Laura Cochran won an Award of Excellence for a design she created during her study abroad semester at the University of Arkansas Rome Center.

Laura Cochran won an Award of Excellence for a design she created during her study abroad semester at the University of Arkansas Rome Center.

By Mattie Bailey

Five University of Arkansas students in the Fay Jones School of Architecture and Design were recognized earlier this semester for their design work through the eighth annual Hnedak Bobo Group International Design Competition. This is the first of three installments that explore their design projects and their study abroad experiences in Rome and Mexico.

Laura Cochran, a fifth-year architecture student from Kansas City, Missouri, was among the students who studied at the University of Arkansas Rome Center last year. During both the fall 2014 and spring 2015 semesters, the theme for the Rome Center studio was the Aurelian Wall, as students focused on urban analysis, interpretation, documentation, synthesis and intervention. The Aurelian Wall was a defensive wall of imperial Rome, with its construction begun in third century A.D. It was about 12.5 miles long, 13 feet thick and 24 feet high. In fifth century A.D., the height was raised to 35 feet, and 380 towers were added.

The instructors at the Rome Center asked design students to explore a specific section of the Aurelian Walls in teams. Each team analyzed the wall, wall fragment or ruin and recorded the transformations that occurred through the centuries. This investigation yielded sketches, diagrams, collages and other visual forms of data to be used in the design investigation. In doing this, students analyzed current urban conditions, identified the multiple social and cultural overlays on the site, and studied the principles of organization that order and give meaning to the whole.

Students also studied the wall as a physical and material object. The students were asked to determine in what ways the wall might occupy, define, divide or create space. These answers were studied and analyzed in the context of the neighborhoods through which the wall passes. Students studied the history of the street patterns, figure and ground conditions that exist, and the sectional relationships between the wall and the context.
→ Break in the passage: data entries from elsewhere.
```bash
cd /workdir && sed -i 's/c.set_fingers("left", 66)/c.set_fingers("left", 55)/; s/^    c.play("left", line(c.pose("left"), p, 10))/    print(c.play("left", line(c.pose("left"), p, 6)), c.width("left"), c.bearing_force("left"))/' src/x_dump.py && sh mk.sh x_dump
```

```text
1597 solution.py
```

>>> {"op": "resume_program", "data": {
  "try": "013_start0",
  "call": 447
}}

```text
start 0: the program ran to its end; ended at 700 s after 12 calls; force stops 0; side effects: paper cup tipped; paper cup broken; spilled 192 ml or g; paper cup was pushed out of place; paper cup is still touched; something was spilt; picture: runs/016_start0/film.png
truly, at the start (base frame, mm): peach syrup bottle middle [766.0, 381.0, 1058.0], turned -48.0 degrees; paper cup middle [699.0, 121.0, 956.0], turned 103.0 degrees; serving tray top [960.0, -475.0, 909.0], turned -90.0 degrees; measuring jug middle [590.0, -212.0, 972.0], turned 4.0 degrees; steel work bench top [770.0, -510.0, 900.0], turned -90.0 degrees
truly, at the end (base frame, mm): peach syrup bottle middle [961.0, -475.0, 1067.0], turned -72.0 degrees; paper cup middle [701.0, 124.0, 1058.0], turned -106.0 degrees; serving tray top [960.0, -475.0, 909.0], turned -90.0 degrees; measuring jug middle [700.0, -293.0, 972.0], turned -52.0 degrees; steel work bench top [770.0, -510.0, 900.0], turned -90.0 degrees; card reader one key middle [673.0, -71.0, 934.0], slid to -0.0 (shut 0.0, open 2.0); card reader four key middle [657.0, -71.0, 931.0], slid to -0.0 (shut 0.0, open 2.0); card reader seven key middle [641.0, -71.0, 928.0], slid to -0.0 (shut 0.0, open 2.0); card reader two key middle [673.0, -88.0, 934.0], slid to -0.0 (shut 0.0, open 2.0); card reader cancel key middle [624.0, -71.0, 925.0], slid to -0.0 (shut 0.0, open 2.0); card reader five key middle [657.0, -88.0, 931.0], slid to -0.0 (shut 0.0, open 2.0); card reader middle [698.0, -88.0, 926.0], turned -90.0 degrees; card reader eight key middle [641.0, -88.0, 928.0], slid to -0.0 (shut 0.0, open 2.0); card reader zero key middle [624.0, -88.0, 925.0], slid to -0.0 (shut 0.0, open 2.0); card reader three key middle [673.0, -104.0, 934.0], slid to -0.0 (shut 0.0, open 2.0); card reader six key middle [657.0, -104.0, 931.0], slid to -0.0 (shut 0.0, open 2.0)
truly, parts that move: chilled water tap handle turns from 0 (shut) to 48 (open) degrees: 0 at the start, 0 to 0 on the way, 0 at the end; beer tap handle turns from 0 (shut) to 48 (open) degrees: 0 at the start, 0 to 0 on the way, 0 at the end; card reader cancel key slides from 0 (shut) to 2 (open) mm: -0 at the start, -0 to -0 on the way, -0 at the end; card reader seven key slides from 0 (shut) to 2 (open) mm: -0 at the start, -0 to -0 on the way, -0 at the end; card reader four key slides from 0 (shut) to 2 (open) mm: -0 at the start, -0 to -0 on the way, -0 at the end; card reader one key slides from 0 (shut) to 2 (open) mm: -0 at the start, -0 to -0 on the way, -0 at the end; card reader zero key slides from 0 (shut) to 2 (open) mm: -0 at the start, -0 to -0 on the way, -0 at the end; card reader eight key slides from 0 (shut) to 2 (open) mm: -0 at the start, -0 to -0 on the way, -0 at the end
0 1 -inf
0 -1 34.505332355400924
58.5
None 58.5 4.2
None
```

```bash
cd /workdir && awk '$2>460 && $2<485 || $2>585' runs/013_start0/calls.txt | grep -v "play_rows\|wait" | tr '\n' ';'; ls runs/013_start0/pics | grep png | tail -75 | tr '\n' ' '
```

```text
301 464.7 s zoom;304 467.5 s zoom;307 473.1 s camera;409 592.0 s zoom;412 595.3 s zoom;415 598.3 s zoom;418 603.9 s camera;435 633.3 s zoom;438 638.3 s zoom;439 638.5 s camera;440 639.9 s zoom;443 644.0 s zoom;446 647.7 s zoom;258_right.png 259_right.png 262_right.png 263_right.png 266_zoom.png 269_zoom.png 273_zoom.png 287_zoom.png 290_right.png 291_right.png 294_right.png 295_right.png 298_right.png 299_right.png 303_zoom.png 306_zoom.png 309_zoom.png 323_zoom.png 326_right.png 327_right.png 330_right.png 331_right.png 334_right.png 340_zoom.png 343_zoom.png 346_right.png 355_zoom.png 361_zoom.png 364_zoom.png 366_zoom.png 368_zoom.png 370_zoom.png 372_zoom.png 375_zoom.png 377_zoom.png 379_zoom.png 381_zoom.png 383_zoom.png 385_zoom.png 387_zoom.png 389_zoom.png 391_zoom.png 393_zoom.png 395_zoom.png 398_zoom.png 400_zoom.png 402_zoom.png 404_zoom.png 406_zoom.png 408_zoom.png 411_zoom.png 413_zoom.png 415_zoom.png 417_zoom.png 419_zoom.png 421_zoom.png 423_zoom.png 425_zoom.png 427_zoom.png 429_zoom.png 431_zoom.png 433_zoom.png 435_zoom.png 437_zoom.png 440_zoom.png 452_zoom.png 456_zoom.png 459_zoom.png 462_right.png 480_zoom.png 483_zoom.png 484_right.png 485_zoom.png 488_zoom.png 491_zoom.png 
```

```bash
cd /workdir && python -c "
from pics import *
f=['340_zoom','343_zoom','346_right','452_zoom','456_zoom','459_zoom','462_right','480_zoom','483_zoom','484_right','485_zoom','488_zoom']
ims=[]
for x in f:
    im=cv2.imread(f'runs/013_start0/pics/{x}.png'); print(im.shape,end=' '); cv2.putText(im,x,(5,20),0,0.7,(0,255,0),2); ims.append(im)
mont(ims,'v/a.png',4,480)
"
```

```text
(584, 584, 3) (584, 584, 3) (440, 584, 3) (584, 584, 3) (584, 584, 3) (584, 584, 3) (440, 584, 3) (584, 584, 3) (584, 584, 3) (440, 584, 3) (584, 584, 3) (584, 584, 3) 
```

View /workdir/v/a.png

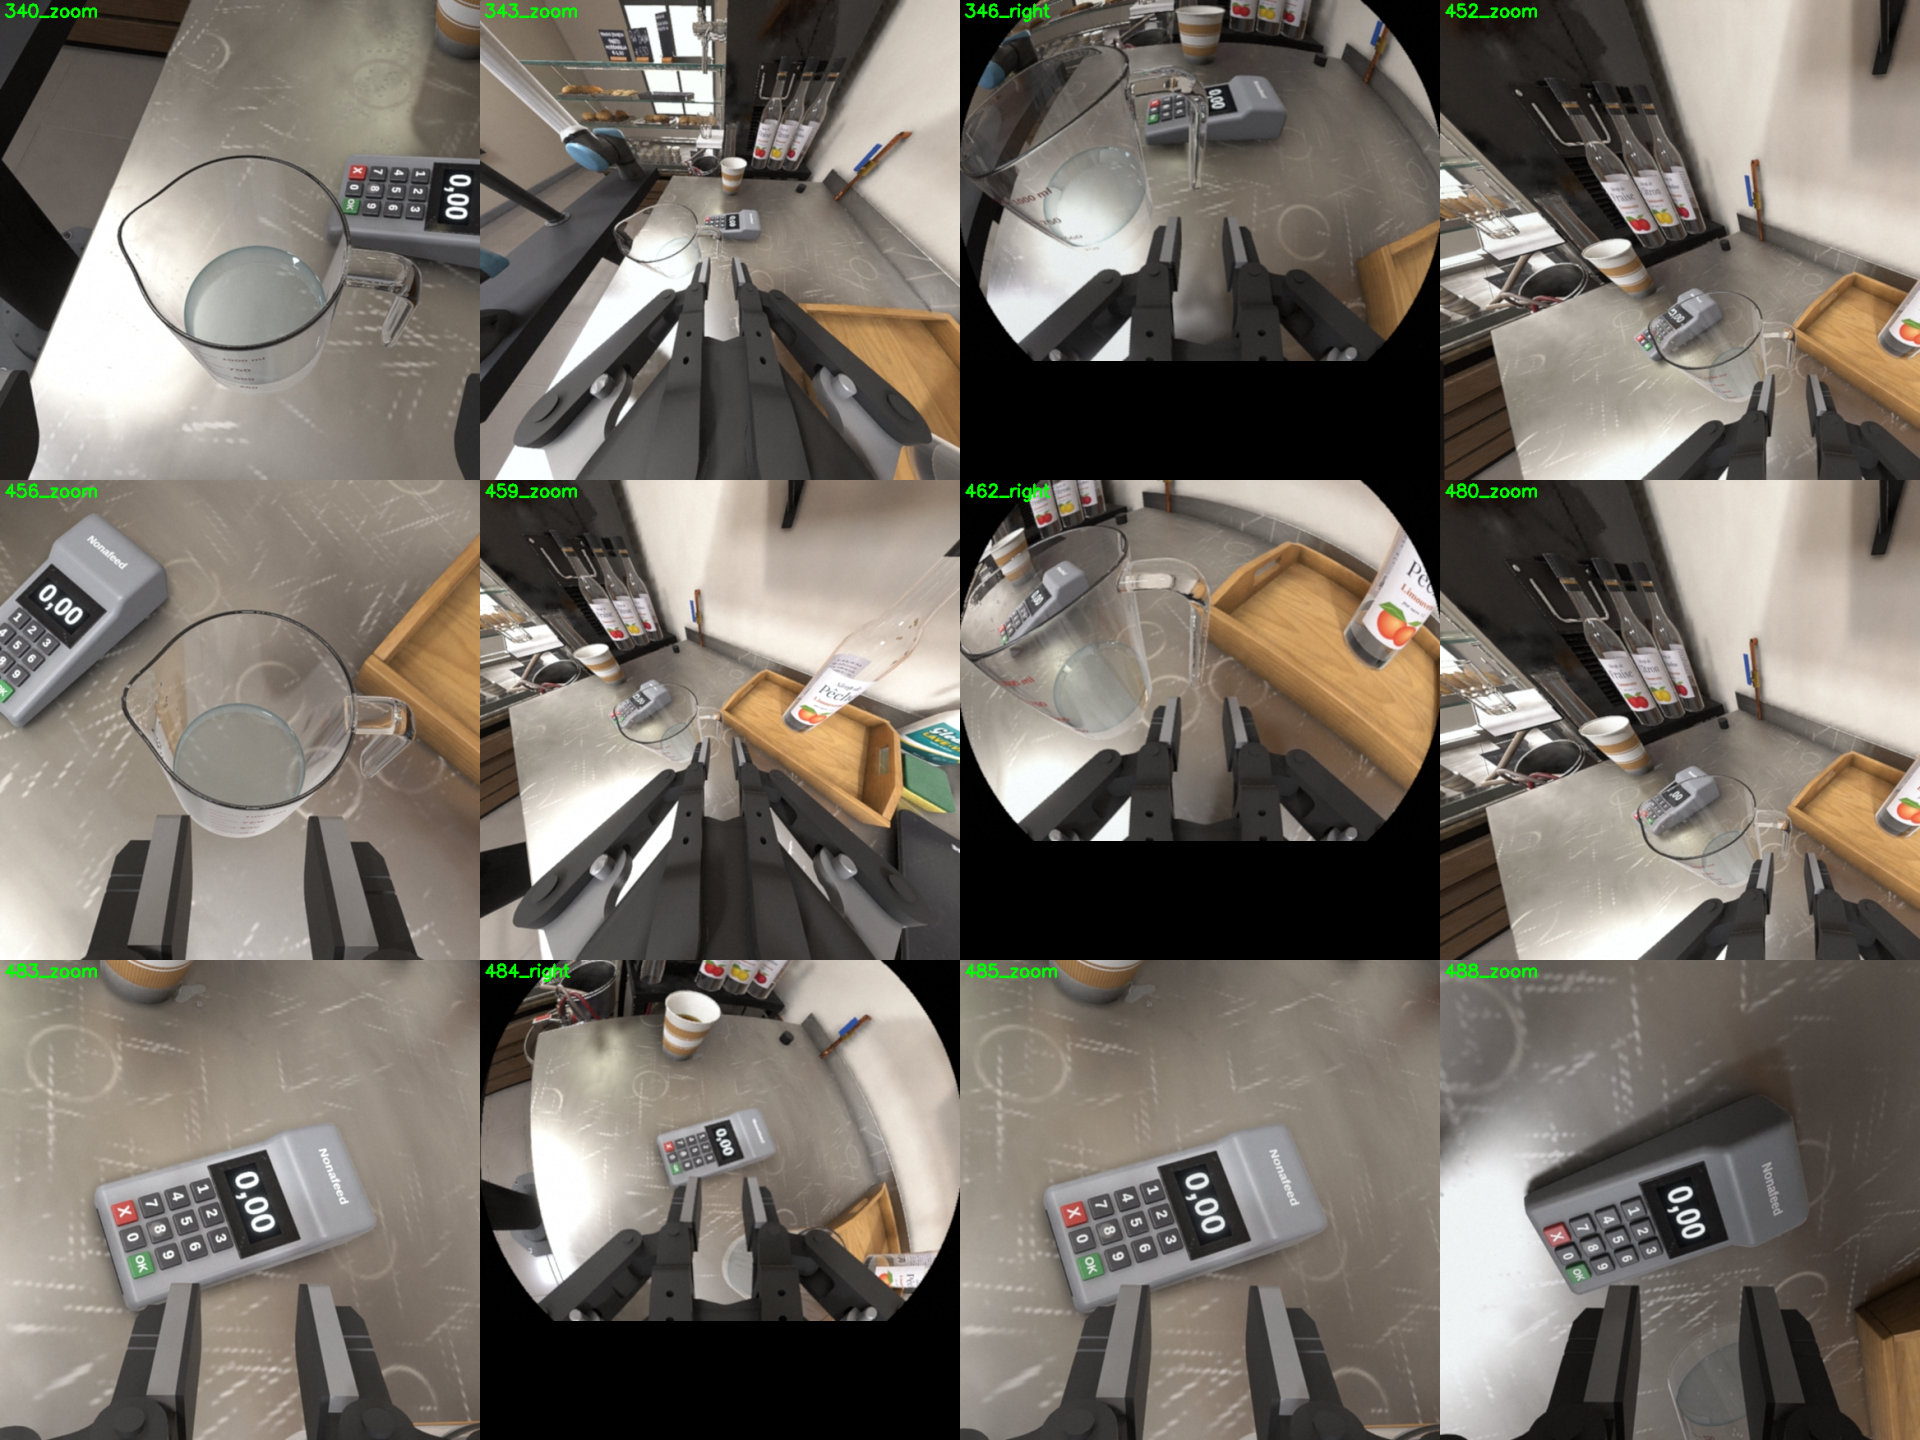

For their final part of the project, the individual design project, students were asked to use their investigations as the basis for imagining and designing a response to the neighborhood that engaged the “idea” of the wall as an architectural element important and relevant in the city of Rome today. The individual projects were evaluated on comprehension of the site’s issues/opportunities; depth of the inventory with respect to the proposed analytical strategy; level of development of the analytical content; coherence of the individual design proposal within the team’s analysis; and clarity in the representation, quality of drawings and development of the idea.

Cochran recalls attending the Hnedak Bobo design competition awards ceremony during her third year of architecture school. She said that she “knew after seeing the work, I wanted to be a part of the competition.”

Cochran, who received an Award of Excellence for her work in this year’s competition, spent about eight weeks on the individual phase of work in Rome.

“Studying abroad was amazing,” Cochran said. “I was there for four months, I can truly say I miss and think about Rome every single day. I cannot wait to go back and walk the streets of Trastevere again.”

Her project introduced a new wall to the ancient Aurelian Walls that surround the city of Rome. She said this new wall is added as an extension of the old, bridging Porta Pinciana and Villa Medici. The new structure creates an enclosed triangular site and becomes a modern sculpture garden. The proposed wall mimics the existing wall in its scale and its reinterpretation of the tower, while keeping an identity of its own with its use of modern materials, she said.

The surrounding Villa Borghese provided the inspiration for the program of the project, Cochran said. Villa Borghese is one of the largest gardens in Rome, and it contains beautiful gardens and museums. This “new wall” creates vertical circulation along the ancient walls onto the Villa Borghese grounds. A modern sculpture garden seemed to be the perfect transition along the way, she said.

The Architecture of the City class strongly encouraged sketching, Cochran said, which also inspired the project.

“I wanted to take advantage of being in this ancient city and experiencing it just as architecture students had hundreds of years ago,” she said. “I favored hand drawing over computer work. I brought my sketchbook with me everywhere I went whether I was sketching at the bar across the street, along the river or at our apartment, I was constantly drawing what was around me.”

Cochran said that planners in Rome are in a tricky position in that they have to consider when and how do they preserve the ancient city while continuing to modernize it in a respectful way. She wanted her project to respect and take inspiration from the ancient walls.

“The new wall is not only meant to create space along the walls, but reinforce what is existing,” she said.

Cochran learned much from her study abroad experience abroad – “not only about architecture, but about different cultures, travel and discovering things for yourself. I feel fortunate that our school requires such an experience.”